My wife had me buy some hot cocoa mixes for an event the other day. Well, the peppermint varieties weren’t popular.

They are way too strong for me.

I like the Godiva cannisters if you can find them. But milk chocolate only, the others flavors are a FAIL.

Needless to say, with milk not water. We are not barbarians.
 
Last edited:
Cow au vin tonight. Marc Murphy's recipe. Not written very clearly. But it's in the oven.

That’s a good recipe. I’ll never top the one made with my cousin last week- the Eric Ripert trained chef who now cooks in Lyon.

it is indescribable the difference made when it’s a high end chef. No matter what I do, it will not turn out like theirs and I’m ok with that concept

cannot wait to get to Lyon and try more stuff - he’s had many stints in Asia after nyc but this is first European one
 
That’s a good recipe. I’ll never top the one made with my cousin last week- the Eric Ripert trained chef who now cooks in Lyon.

it is indescribable the difference made when it’s a high end chef. No matter what I do, it will not turn out like theirs and I’m ok with that concept

cannot wait to get to Lyon and try more stuff - he’s had many stints in Asia after nyc but this is first European one

O.O


Whoa that sounds amazing.
 
I'll just say that I really like a lot of Marc Murphy's recipes. They always turn out even with adjustments for what you have on hand. His boeuf bourguignon was tremendous as well.

We were supposed to make his Pain Perdu for Christmas Eve brunch but there was a miscommunication and my MIL is making a French toast bake instead. :-/

oh well.

Totally unrelated. We're doing a standing rib roast for Christmas Day. Roasted potatoes, carrots, broccoli, and cauliflower. Other sides TBD. Excited but a bit terrified given the cost of the roast.
 
I'm not a very good cook, but my husband makes it very tasty. Since I was recently diagnosed with type 2 diabetes, I have to follow a diet. So I buy ozempic online for myself to feel better. Also, I often buy products to take home, from which my husband then makes excellent dishes
 
Last edited:
Totally unrelated. We're doing a standing rib roast for Christmas Day. Roasted potatoes, carrots, broccoli, and cauliflower. Other sides TBD. Excited but a bit terrified given the cost of the roast.

Everything but the carrots were great. The carrots and the timing. All of it got screwed up because Hy-Vee was out of sourdough Thursday morning. Forgot to go back and check Friday morning and didn't have time that evening.
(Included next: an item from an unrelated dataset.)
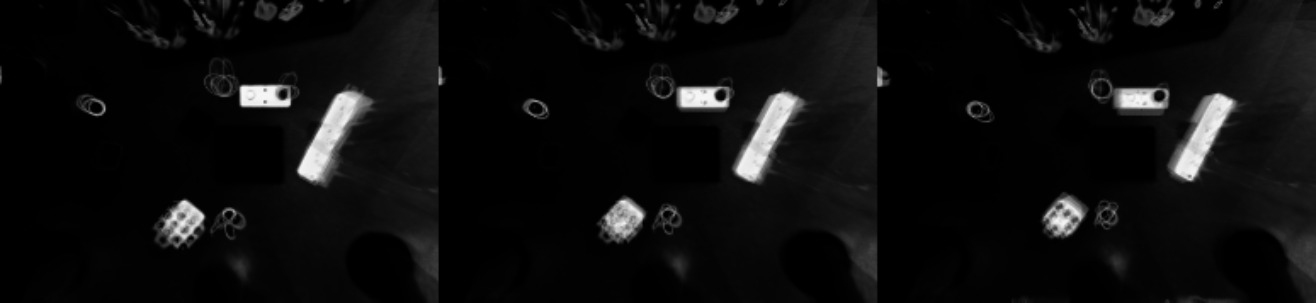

anyways, so on top of everything we made sourdough from scratch. The roast took over 70 minutes longer than it should have. But mother of god was it good. The bread also didn't rise very well in the oven but had great structure when we cut into it. Delicious. The potatoes were spectacular. Veggies were good. Grated some parm over the top as soon as the potatoes and veggies came out. Very nice touch. Otherwise, salt and pepper for everything.

when I started carving the roast, my brother came into the kitchen and started taking pictures. That made me feel a hell of a lot better about the timing. Even my dad, who hates rare meat (yeah, I know, he grew up in the 50s, food was dangerous back then) went back for seconds.

oh oh oh. And I managed to not set off the smoke detectors. So all in all, great success.